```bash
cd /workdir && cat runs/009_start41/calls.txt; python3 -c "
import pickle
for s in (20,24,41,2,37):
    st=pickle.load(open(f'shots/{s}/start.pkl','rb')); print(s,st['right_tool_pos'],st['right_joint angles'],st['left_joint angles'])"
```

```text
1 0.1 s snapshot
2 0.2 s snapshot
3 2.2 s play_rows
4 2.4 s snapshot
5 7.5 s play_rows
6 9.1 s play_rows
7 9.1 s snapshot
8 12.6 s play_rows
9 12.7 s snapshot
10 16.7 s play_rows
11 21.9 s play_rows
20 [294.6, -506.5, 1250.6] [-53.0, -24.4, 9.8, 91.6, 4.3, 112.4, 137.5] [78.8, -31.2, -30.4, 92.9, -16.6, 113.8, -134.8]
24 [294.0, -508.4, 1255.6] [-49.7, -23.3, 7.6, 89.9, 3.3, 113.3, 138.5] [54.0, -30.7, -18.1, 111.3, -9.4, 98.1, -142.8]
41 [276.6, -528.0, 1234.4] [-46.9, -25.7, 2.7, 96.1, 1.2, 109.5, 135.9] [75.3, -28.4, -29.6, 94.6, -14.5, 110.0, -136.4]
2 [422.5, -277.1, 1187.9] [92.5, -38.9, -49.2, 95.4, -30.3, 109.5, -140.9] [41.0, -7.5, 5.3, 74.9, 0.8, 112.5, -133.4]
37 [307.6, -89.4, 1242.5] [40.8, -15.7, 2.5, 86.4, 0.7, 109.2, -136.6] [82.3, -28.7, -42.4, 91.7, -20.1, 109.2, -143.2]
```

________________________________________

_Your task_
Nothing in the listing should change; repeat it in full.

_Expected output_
```bash
cd /workdir && cat runs/009_start41/calls.txt; python3 -c "
import pickle
for s in (20,24,41,2,37):
    st=pickle.load(open(f'shots/{s}/start.pkl','rb')); print(s,st['right_tool_pos'],st['right_joint angles'],st['left_joint angles'])"
```

```text
1 0.1 s snapshot
2 0.2 s snapshot
3 2.2 s play_rows
4 2.4 s snapshot
5 7.5 s play_rows
6 9.1 s play_rows
7 9.1 s snapshot
8 12.6 s play_rows
9 12.7 s snapshot
10 16.7 s play_rows
11 21.9 s play_rows
20 [294.6, -506.5, 1250.6] [-53.0, -24.4, 9.8, 91.6, 4.3, 112.4, 137.5] [78.8, -31.2, -30.4, 92.9, -16.6, 113.8, -134.8]
24 [294.0, -508.4, 1255.6] [-49.7, -23.3, 7.6, 89.9, 3.3, 113.3, 138.5] [54.0, -30.7, -18.1, 111.3, -9.4, 98.1, -142.8]
41 [276.6, -528.0, 1234.4] [-46.9, -25.7, 2.7, 96.1, 1.2, 109.5, 135.9] [75.3, -28.4, -29.6, 94.6, -14.5, 110.0, -136.4]
2 [422.5, -277.1, 1187.9] [92.5, -38.9, -49.2, 95.4, -30.3, 109.5, -140.9] [41.0, -7.5, 5.3, 74.9, 0.8, 112.5, -133.4]
37 [307.6, -89.4, 1242.5] [40.8, -15.7, 2.5, 86.4, 0.7, 109.2, -136.6] [82.3, -28.7, -42.4, 91.7, -20.1, 109.2, -143.2]
```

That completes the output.